Let's say we're writing a game and we want to serialize the attributes of an item. Here's one example.
[fsObject("v1")] // shortcut for [fsObject(VersionString="v1", PreviousModels=new Type[] {})]
public class ItemAttributesModel_v1 {
public int HealthBoost;
public int ManaBoost;
}
We model serialized state of the item attributes using ItemAttributesModel_v1
.
However, later on the design team decides that the mana boost should really be a random value between a range. Here's our updated attribute model:
[fsObject("v2", typeof(ItemAttributesModel_v1)]

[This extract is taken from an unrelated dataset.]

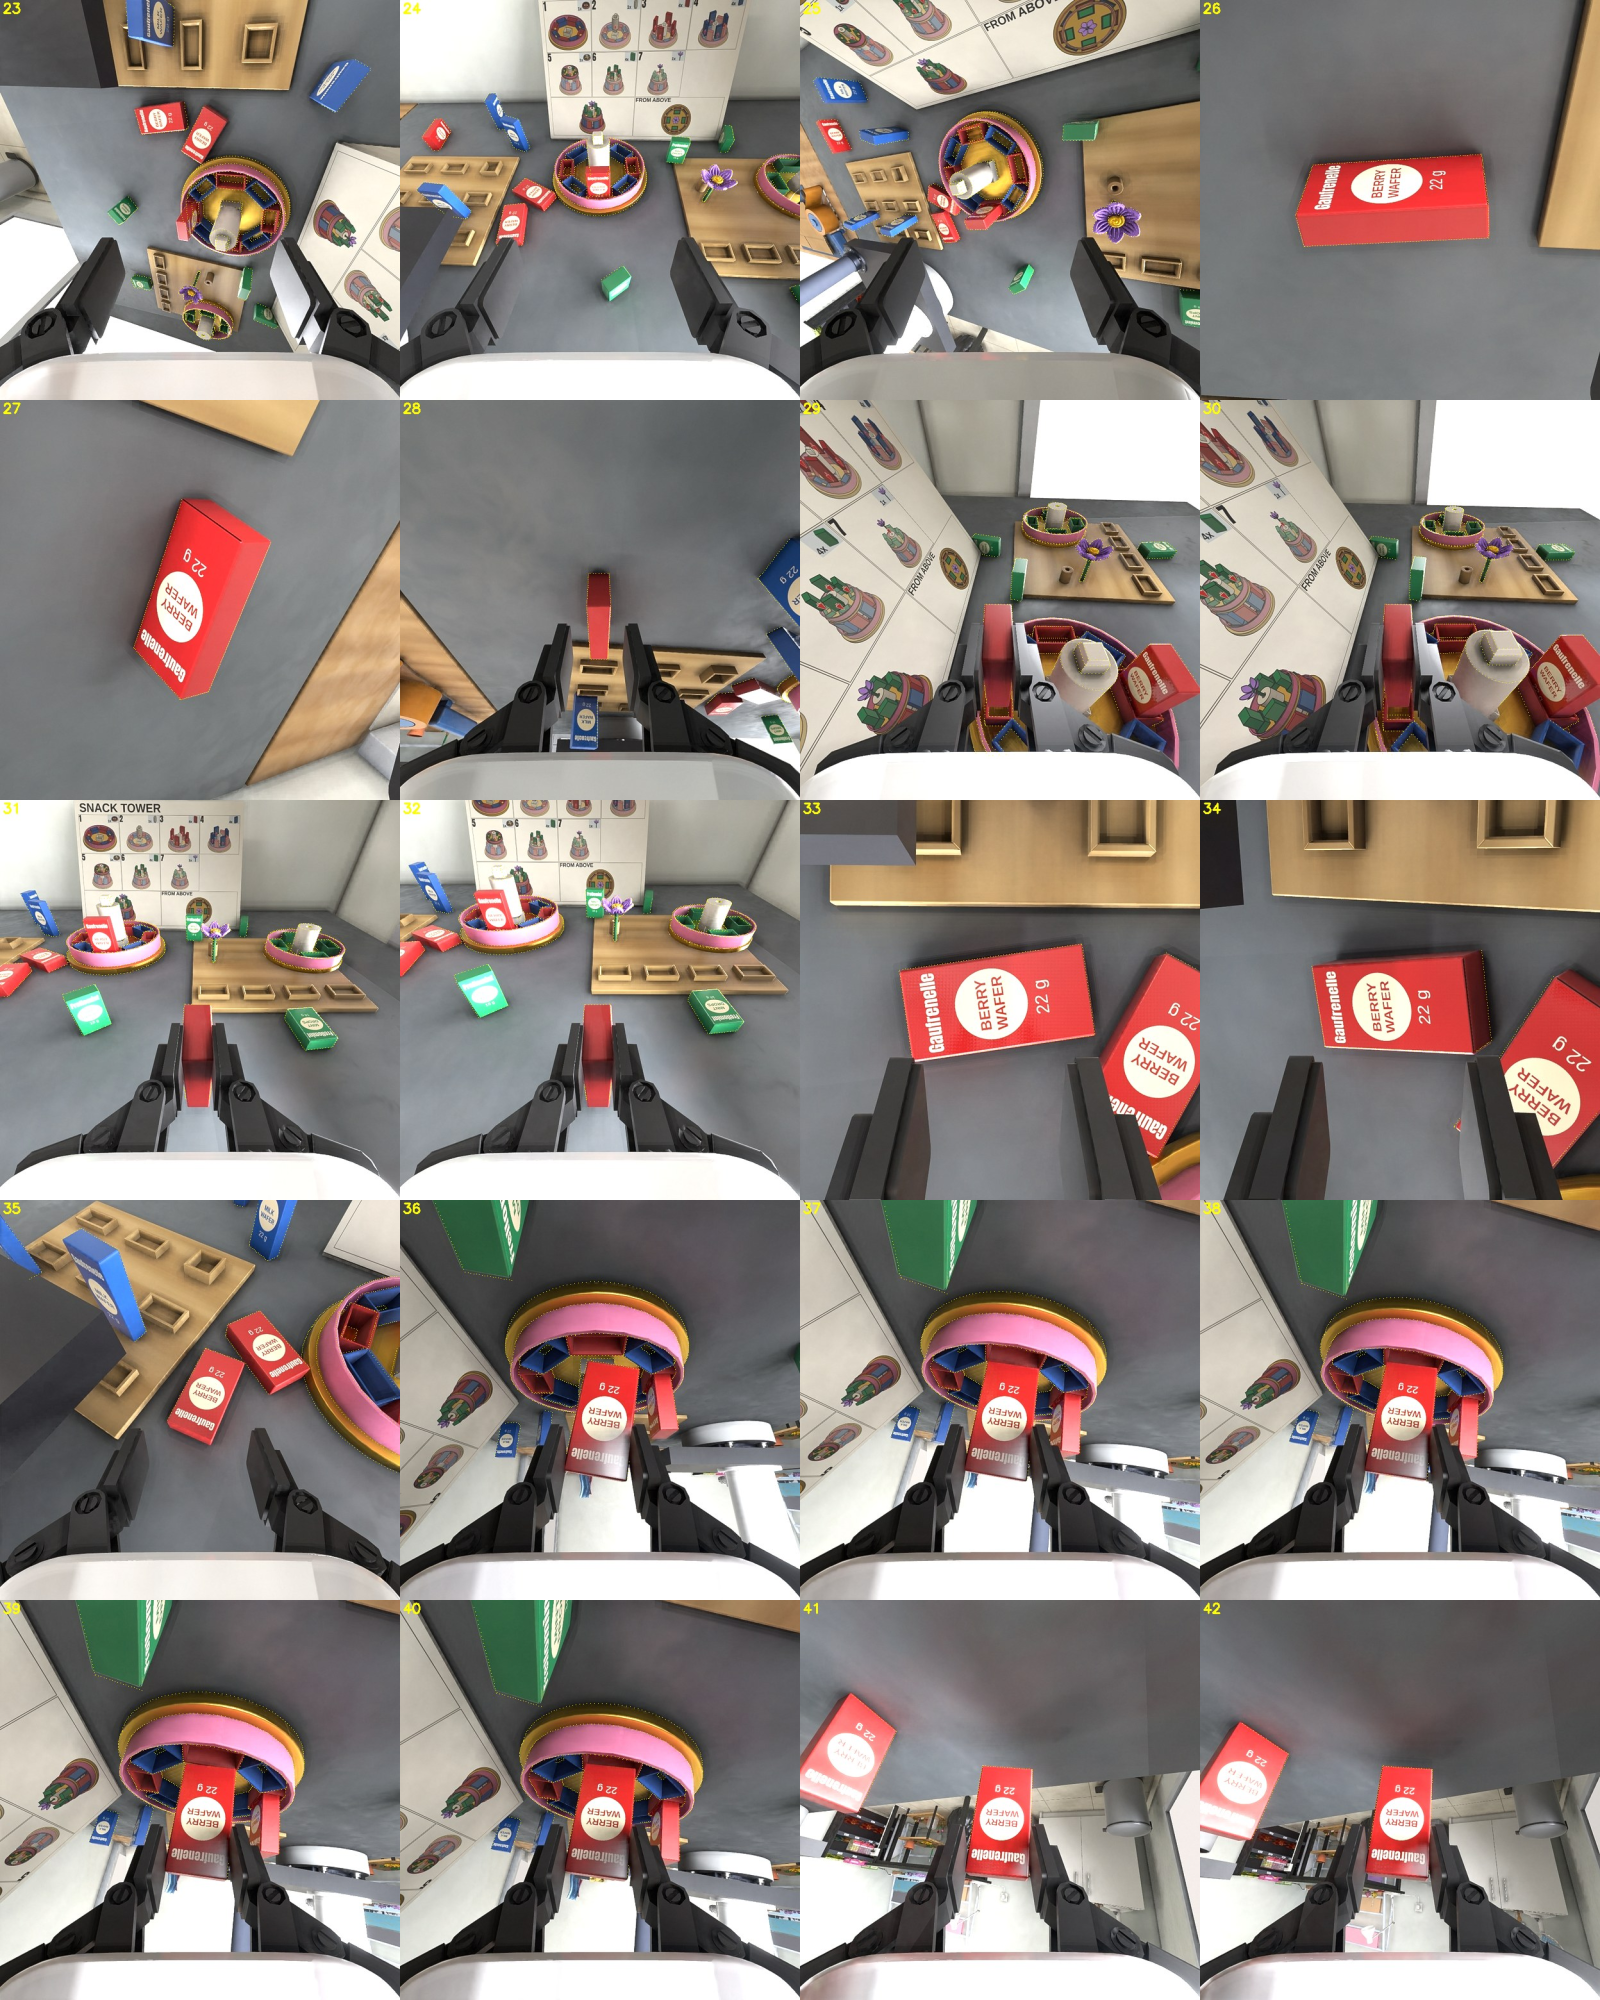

public class ItemAttributesModel_v2 {
public int HealthBoost;
public int MinManaBoost;
public int MaxManaBoost;
// Migrate from the old v1 model. By using a constructor, we can do
// whatever we want for the data migration.
//
// Note that the constructor does not need to be public (depending on
// platform), so you can keep your public API clean.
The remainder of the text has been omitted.